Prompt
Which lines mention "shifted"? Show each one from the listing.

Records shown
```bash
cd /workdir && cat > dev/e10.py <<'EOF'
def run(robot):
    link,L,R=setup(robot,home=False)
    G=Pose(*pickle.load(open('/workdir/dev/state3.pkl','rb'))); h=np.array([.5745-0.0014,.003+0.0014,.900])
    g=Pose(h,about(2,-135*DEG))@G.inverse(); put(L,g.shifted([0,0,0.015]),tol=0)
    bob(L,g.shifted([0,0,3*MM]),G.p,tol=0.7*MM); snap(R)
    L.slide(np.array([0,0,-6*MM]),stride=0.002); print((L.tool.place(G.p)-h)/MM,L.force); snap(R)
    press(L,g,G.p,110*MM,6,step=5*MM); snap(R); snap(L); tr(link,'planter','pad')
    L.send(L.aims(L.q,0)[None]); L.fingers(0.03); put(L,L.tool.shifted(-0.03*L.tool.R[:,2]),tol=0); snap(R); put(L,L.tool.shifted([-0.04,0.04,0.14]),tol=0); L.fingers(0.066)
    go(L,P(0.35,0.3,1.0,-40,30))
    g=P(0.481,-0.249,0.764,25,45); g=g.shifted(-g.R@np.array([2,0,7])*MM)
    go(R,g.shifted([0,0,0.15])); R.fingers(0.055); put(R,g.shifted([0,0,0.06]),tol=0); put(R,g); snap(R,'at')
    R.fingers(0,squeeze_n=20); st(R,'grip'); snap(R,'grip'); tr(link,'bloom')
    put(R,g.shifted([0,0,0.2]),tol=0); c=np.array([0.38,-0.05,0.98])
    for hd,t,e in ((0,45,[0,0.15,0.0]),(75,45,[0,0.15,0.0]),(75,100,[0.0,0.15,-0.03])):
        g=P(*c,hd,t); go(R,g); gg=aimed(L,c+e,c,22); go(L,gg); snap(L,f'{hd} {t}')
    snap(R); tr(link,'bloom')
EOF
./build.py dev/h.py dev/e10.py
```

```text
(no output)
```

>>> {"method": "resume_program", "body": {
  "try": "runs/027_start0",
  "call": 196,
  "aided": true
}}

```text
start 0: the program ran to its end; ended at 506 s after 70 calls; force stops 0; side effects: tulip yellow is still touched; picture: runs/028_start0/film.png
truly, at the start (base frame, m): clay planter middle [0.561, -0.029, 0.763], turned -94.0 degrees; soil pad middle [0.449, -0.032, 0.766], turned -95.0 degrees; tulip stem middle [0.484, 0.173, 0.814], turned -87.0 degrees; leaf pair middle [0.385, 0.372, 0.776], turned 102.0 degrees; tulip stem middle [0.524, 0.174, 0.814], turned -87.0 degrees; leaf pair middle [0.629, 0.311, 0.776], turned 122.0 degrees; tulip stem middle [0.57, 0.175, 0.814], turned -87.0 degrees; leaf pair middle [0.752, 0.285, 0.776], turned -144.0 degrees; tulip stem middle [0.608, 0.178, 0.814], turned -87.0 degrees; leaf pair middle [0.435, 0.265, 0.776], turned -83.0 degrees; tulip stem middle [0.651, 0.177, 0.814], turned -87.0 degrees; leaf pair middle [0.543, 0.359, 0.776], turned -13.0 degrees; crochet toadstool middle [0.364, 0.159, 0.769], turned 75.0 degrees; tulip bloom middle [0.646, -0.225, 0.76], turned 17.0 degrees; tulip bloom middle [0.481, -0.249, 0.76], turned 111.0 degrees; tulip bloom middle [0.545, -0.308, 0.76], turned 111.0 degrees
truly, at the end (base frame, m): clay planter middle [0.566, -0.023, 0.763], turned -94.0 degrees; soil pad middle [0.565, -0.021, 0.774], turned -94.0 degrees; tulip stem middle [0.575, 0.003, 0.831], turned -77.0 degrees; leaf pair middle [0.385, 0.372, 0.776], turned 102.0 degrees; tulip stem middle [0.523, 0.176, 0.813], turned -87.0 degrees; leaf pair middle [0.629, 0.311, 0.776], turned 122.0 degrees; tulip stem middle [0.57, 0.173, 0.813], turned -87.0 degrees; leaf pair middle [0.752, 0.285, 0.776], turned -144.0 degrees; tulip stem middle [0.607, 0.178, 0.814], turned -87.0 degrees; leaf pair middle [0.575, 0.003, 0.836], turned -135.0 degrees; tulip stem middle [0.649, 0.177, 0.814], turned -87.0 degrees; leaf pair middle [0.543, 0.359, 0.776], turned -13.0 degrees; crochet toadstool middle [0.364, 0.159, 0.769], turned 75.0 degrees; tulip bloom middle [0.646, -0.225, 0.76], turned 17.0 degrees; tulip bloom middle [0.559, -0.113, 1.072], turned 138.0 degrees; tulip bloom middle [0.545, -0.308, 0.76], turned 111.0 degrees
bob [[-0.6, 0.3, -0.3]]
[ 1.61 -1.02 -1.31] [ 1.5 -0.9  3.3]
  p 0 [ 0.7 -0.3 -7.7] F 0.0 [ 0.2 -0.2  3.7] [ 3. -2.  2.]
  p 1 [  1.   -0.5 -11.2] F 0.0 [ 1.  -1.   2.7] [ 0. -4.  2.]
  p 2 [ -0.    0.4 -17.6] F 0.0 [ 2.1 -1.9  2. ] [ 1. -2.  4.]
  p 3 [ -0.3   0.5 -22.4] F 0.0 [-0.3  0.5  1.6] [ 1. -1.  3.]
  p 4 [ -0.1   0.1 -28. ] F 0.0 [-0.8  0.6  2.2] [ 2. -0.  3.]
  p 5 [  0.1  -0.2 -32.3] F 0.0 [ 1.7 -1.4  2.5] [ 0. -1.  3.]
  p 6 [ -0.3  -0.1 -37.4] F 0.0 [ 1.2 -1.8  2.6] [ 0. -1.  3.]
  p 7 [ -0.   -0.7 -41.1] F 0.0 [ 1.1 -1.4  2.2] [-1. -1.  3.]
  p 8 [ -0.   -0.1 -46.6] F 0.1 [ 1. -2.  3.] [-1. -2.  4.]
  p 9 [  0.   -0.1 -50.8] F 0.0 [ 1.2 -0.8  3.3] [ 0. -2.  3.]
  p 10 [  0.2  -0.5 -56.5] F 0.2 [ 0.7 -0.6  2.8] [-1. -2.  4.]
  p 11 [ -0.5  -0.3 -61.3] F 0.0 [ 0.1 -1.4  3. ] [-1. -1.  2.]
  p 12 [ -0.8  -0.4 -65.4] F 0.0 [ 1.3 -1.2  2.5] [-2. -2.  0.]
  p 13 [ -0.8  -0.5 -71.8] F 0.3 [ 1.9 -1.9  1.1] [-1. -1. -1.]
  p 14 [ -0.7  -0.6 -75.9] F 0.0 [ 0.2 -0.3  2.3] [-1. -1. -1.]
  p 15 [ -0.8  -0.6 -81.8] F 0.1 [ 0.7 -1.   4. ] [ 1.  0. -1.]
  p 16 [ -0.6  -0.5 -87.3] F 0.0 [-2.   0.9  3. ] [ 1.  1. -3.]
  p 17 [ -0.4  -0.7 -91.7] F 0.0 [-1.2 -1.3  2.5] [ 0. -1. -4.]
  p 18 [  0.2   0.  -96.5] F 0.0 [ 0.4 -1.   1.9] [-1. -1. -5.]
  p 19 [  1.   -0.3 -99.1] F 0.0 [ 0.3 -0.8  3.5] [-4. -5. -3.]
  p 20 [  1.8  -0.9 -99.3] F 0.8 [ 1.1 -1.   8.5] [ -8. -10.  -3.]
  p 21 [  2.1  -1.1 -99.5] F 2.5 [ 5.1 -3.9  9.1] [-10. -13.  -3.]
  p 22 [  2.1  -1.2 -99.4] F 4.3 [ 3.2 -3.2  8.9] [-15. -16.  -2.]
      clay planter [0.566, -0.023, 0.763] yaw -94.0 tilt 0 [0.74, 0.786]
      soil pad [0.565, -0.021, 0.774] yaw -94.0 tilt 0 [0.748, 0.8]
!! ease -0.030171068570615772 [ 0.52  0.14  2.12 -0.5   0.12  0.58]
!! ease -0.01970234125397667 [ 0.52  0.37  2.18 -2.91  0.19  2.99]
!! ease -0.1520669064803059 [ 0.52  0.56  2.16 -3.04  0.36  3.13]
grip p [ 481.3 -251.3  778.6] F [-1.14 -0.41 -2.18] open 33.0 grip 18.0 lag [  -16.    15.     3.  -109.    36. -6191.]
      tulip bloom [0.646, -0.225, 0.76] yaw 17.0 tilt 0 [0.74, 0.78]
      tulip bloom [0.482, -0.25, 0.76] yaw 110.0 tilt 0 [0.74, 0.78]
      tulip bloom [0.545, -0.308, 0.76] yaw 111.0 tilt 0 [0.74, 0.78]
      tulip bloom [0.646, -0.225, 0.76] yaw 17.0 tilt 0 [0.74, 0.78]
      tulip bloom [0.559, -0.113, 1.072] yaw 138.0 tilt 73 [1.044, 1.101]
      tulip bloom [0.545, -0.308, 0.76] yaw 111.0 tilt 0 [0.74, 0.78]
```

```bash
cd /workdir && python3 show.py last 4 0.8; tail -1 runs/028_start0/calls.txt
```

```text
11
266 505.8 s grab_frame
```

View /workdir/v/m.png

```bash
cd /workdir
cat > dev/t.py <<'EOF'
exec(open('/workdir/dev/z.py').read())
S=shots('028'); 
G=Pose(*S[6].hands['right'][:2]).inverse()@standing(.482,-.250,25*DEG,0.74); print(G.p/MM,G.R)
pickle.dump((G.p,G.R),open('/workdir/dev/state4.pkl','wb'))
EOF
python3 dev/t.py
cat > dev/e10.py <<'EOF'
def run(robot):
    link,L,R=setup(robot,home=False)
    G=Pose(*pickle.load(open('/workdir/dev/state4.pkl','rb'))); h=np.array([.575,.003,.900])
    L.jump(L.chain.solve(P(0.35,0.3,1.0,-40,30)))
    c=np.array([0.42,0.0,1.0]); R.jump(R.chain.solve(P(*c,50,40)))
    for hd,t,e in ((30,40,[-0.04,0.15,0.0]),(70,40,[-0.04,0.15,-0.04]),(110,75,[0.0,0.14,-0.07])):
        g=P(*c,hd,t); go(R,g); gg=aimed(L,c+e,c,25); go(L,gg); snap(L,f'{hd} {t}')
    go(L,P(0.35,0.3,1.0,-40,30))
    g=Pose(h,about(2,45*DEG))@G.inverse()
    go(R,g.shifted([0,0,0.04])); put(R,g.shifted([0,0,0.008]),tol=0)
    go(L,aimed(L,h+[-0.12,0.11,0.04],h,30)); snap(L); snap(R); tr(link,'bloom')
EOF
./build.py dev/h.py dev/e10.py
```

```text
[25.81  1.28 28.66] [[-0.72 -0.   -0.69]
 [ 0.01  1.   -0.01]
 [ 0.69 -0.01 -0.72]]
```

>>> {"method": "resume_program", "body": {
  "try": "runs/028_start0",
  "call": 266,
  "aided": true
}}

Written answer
    g=Pose(h,about(2,-135*DEG))@G.inverse(); put(L,g.shifted([0,0,0.015]),tol=0)
    bob(L,g.shifted([0,0,3*MM]),G.p,tol=0.7*MM); snap(R)
    L.send(L.aims(L.q,0)[None]); L.fingers(0.03); put(L,L.tool.shifted(-0.03*L.tool.R[:,2]),tol=0); snap(R); put(L,L.tool.shifted([-0.04,0.04,0.14]),tol=0); L.fingers(0.066)
    g=P(0.481,-0.249,0.764,25,45); g=g.shifted(-g.R@np.array([2,0,7])*MM)
    go(R,g.shifted([0,0,0.15])); R.fingers(0.055); put(R,g.shifted([0,0,0.06]),tol=0); put(R,g); snap(R,'at')
    put(R,g.shifted([0,0,0.2]),tol=0); c=np.array([0.38,-0.05,0.98])
    go(R,g.shifted([0,0,0.04])); put(R,g.shifted([0,0,0.008]),tol=0)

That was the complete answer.